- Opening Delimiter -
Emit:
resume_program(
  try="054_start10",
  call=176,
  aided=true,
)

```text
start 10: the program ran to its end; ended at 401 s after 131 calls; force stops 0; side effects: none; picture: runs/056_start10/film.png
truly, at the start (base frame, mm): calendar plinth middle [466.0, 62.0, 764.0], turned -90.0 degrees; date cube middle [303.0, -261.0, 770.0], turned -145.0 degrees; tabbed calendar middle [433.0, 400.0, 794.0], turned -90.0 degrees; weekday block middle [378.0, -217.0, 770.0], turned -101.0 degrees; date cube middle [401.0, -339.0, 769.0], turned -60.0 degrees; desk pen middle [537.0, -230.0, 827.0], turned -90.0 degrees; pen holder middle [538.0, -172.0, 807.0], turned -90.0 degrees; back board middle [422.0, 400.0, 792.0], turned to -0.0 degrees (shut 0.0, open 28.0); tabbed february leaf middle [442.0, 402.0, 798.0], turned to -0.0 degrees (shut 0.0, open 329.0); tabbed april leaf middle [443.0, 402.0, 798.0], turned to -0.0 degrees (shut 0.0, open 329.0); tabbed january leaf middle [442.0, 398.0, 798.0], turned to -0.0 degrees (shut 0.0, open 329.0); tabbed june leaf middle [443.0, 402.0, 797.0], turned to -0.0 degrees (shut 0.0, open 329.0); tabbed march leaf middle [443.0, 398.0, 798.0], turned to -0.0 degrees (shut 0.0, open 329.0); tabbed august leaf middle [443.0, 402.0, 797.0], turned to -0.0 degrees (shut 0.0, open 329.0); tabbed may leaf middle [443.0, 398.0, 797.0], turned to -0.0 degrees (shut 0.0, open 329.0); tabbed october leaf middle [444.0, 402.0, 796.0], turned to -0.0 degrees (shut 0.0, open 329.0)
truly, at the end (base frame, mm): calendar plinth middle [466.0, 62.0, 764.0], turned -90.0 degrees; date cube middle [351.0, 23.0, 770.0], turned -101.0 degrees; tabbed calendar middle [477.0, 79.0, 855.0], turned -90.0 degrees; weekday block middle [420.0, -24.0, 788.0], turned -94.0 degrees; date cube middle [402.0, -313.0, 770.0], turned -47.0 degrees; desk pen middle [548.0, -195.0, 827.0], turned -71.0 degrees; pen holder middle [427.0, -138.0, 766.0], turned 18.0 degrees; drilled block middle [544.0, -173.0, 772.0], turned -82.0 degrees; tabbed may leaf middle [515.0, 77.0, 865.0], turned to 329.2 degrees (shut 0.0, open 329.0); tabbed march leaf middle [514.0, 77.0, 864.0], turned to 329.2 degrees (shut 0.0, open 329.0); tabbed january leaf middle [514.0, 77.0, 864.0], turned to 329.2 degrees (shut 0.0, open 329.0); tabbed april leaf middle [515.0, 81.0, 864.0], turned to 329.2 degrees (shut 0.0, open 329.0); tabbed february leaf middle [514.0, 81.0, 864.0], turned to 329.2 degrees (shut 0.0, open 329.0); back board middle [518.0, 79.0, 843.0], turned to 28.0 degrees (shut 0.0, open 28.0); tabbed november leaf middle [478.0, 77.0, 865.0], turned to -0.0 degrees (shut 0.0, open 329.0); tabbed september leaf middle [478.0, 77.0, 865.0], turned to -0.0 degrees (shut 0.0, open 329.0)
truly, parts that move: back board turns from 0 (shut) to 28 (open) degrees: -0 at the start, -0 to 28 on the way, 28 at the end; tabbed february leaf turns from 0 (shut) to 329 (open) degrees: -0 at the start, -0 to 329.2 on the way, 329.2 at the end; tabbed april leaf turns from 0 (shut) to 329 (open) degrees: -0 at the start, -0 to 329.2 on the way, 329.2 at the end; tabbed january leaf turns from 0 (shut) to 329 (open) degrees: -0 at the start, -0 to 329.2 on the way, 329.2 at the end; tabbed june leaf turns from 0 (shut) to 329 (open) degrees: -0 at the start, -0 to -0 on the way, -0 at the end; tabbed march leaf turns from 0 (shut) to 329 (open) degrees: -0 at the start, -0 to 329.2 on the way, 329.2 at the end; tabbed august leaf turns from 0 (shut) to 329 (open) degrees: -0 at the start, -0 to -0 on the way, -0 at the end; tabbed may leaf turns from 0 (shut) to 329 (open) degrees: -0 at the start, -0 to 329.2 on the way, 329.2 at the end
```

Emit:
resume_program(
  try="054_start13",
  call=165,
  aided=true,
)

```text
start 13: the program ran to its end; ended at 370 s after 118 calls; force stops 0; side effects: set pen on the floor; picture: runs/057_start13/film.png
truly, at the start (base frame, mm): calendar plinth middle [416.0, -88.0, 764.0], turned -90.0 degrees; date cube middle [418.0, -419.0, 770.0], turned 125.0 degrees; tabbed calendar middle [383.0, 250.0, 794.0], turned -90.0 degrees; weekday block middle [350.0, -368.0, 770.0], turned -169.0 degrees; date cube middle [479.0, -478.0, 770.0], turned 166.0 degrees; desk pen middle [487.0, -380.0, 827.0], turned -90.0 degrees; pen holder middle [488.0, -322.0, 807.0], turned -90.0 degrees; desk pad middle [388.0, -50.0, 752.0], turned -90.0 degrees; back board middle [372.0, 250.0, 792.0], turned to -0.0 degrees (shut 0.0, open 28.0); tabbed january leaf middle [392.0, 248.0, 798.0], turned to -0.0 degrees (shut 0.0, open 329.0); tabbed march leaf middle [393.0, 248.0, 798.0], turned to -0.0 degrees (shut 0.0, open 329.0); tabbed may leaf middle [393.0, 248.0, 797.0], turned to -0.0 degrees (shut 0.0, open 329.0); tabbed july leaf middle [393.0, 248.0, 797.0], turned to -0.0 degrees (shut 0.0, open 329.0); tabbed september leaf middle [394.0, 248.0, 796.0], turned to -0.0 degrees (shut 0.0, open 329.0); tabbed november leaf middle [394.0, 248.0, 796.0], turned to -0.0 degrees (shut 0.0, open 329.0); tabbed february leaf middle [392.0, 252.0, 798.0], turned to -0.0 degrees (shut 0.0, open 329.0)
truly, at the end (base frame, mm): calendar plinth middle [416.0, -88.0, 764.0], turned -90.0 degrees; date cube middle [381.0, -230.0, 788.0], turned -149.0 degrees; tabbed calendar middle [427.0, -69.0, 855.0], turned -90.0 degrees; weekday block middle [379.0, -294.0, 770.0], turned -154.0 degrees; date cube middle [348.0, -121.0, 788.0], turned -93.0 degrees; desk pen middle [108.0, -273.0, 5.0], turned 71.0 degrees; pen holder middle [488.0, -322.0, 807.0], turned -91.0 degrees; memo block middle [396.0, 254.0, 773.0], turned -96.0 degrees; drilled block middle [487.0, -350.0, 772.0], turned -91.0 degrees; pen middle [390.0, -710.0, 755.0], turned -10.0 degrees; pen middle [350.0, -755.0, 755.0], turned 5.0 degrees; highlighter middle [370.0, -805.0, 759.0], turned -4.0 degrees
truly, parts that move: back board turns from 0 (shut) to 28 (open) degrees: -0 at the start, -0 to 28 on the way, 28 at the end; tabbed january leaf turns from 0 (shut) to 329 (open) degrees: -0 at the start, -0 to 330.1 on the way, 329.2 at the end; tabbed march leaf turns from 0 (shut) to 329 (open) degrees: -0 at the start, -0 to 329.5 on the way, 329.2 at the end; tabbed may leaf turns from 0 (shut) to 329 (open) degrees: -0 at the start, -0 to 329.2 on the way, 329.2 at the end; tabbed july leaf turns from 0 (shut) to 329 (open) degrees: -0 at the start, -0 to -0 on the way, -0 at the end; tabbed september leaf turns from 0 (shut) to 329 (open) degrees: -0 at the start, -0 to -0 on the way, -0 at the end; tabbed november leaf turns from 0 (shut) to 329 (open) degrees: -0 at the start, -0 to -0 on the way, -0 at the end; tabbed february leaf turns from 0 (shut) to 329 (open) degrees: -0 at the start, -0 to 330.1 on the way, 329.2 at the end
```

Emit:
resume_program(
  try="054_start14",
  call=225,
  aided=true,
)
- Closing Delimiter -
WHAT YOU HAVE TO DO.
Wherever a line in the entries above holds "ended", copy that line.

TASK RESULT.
start 10: the program ran to its end; ended at 401 s after 131 calls; force stops 0; side effects: none; picture: runs/056_start10/film.png
start 13: the program ran to its end; ended at 370 s after 118 calls; force stops 0; side effects: set pen on the floor; picture: runs/057_start13/film.png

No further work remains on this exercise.